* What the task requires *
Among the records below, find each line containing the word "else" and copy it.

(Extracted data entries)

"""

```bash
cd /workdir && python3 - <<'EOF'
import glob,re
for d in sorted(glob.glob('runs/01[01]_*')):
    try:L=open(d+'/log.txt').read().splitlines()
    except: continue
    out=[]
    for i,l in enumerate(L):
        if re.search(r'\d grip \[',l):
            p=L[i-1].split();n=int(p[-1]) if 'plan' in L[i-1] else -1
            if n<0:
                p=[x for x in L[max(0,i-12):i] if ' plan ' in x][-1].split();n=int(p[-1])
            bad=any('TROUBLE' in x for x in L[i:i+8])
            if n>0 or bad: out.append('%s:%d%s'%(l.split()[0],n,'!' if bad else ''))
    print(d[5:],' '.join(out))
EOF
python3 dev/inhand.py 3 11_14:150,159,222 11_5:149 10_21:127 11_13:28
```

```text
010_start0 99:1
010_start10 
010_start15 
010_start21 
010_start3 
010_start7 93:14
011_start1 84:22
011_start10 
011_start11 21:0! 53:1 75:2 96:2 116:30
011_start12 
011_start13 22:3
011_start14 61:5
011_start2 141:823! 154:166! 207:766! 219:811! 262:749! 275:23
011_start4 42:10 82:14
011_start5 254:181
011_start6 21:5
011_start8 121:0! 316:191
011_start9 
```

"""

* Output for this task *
            p=L[i-1].split();n=int(p[-1]) if 'plan' in L[i-1] else -1
            if n>0 or bad: out.append('%s:%d%s'%(l.split()[0],n,'!' if bad else ''))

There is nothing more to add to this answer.